Until Wells and Nixon took off - Wells scored 18 fours and a six in his century - the only player who had enjoyed himself was Shayne O'Connor of Otago and New Zealand, left-arm medium-fast-medium, who used the breeze to aggravate his swing. When Smith departed, he had taken the first five Leicestershire wickets to fall in their second innings.

This had begun with New Zealand 135 in the lead after losing their last two wickets quickly in the morning. O'Connor soon had Darren Stevens and Iain Sutcliffe lbw, but Maddy was middling the ball and reaching the boundary easily, twice with straight drives, off the back foot to long on, through the covers, pulling square, and edging only one of his fours through the slips.

But then he reached forward to O'Connor, who was bowling over the wicket, missed the swing and was plumb lbw. There were eight fours in his deceitful - we were deceived by the promise - and disappointing innings of 38.

For Habib this game has been a disaster. His confidence is shot. And the loss of it seems to have affected the co-ordination between his brain and his feet. Following Test scores of 6, 1, and 19, he was bowled for five in the first innings.
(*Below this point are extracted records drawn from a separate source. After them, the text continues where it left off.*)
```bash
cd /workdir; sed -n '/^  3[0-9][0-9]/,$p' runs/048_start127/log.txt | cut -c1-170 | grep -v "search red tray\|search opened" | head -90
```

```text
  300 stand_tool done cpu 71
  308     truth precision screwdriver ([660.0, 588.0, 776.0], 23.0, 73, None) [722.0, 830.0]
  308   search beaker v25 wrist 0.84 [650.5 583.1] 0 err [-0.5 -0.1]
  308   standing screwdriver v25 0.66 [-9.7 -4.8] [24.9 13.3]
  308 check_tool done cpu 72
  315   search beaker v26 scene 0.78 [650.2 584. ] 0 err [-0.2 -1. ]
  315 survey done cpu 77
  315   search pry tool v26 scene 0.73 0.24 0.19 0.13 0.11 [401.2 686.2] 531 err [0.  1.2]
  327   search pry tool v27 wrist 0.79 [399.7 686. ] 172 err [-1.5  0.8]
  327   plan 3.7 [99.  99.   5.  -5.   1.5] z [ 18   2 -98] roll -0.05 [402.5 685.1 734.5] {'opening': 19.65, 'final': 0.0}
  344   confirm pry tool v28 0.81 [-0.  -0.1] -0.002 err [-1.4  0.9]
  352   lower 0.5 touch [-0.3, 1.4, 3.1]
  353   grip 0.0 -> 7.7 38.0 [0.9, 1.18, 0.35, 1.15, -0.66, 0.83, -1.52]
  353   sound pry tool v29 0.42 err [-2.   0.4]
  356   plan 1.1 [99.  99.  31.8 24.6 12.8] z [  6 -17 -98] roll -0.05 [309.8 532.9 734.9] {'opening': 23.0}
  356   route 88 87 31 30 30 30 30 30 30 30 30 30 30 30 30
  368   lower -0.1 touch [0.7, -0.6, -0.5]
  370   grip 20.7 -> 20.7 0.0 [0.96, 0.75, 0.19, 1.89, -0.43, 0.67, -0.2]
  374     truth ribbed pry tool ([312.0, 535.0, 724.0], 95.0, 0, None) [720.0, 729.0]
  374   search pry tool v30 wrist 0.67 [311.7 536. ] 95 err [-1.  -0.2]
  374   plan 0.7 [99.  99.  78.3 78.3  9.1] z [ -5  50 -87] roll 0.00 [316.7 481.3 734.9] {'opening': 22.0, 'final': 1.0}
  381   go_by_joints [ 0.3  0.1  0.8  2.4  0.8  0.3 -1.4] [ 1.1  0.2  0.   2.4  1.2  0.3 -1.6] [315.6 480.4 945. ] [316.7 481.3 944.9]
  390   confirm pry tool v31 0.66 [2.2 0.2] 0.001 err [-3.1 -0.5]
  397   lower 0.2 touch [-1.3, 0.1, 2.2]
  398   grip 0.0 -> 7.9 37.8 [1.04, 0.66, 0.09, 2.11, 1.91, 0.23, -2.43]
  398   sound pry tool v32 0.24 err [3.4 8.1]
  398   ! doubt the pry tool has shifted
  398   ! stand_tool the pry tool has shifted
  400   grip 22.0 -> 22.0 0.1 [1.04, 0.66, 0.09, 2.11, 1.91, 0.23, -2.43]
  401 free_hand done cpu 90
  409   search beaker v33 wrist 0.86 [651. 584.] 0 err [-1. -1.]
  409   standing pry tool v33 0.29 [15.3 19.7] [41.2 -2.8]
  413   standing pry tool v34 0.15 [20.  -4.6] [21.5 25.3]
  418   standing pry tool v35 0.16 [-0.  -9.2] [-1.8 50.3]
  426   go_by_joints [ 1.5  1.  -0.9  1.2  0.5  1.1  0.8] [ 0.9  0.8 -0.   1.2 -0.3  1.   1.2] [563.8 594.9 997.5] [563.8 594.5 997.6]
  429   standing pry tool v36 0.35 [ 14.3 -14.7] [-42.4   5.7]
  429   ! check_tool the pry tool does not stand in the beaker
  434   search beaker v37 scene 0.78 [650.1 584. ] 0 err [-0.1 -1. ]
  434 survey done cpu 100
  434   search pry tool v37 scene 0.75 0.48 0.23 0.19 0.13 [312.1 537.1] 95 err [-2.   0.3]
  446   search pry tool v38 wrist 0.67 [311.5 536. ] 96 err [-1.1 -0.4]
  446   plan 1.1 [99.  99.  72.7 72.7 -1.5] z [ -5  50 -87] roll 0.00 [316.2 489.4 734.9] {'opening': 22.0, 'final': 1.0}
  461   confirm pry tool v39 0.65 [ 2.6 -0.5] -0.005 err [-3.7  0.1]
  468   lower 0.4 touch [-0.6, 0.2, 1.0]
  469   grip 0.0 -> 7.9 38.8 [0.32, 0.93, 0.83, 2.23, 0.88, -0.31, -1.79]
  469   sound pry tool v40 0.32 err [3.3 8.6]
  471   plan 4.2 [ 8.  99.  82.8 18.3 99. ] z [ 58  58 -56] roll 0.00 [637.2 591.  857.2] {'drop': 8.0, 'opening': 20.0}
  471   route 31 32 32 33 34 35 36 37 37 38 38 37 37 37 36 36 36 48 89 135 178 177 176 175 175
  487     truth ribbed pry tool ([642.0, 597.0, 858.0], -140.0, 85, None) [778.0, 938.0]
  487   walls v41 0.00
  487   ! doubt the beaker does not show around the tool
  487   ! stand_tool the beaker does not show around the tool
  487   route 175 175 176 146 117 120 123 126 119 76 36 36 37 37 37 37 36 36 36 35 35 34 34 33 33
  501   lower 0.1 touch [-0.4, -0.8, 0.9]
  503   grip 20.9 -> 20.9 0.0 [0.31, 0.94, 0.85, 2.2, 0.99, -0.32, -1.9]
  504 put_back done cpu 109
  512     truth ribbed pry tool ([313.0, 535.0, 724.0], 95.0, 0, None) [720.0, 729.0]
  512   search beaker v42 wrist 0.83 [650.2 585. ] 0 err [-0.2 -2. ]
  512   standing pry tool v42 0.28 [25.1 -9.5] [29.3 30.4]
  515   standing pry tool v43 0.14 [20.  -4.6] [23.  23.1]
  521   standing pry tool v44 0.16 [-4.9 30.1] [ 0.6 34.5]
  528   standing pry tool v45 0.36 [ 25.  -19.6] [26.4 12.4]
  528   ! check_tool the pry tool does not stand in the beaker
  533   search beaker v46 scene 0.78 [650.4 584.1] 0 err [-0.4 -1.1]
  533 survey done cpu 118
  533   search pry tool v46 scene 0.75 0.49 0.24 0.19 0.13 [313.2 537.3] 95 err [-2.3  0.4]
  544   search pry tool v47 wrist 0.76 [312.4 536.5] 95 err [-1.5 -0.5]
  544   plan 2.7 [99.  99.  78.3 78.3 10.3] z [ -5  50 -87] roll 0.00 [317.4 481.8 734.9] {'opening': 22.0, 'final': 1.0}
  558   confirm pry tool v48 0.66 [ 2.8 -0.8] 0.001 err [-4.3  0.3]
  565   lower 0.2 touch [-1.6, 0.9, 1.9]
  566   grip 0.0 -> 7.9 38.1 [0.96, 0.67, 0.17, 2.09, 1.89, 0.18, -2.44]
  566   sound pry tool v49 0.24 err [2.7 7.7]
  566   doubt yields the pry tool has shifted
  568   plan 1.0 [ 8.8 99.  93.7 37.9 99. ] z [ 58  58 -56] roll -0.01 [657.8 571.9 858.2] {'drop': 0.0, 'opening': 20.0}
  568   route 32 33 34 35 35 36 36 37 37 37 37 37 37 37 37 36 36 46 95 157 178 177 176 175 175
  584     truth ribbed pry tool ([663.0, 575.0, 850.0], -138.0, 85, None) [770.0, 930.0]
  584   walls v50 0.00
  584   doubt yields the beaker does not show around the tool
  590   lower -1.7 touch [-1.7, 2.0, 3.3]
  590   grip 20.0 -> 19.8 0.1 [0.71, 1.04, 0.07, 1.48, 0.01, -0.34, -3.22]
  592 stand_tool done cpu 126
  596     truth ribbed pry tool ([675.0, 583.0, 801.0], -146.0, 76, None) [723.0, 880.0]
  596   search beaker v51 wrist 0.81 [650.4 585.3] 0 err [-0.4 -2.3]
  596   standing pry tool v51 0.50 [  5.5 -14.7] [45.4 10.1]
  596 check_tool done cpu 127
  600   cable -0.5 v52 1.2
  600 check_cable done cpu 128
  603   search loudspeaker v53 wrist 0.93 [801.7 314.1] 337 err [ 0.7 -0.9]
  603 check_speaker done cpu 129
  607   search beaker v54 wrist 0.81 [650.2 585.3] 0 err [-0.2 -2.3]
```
Yesterday must have been Habib's last chance, but when he had scored four off 15 balls, he stood still, half-heartedly held out his bat and the keeper took the edge. He looked for a motive, maybe he was trying a steer to third man, but there probably wasn't one.

In five innings against the poorest this summer, Habib has scored 35 runs. Sadly he has been found wanting, but Leicestershire are a compassionate outfit. Their coach, Jack Birkenshaw, will pick him up carefully and try to put him together again.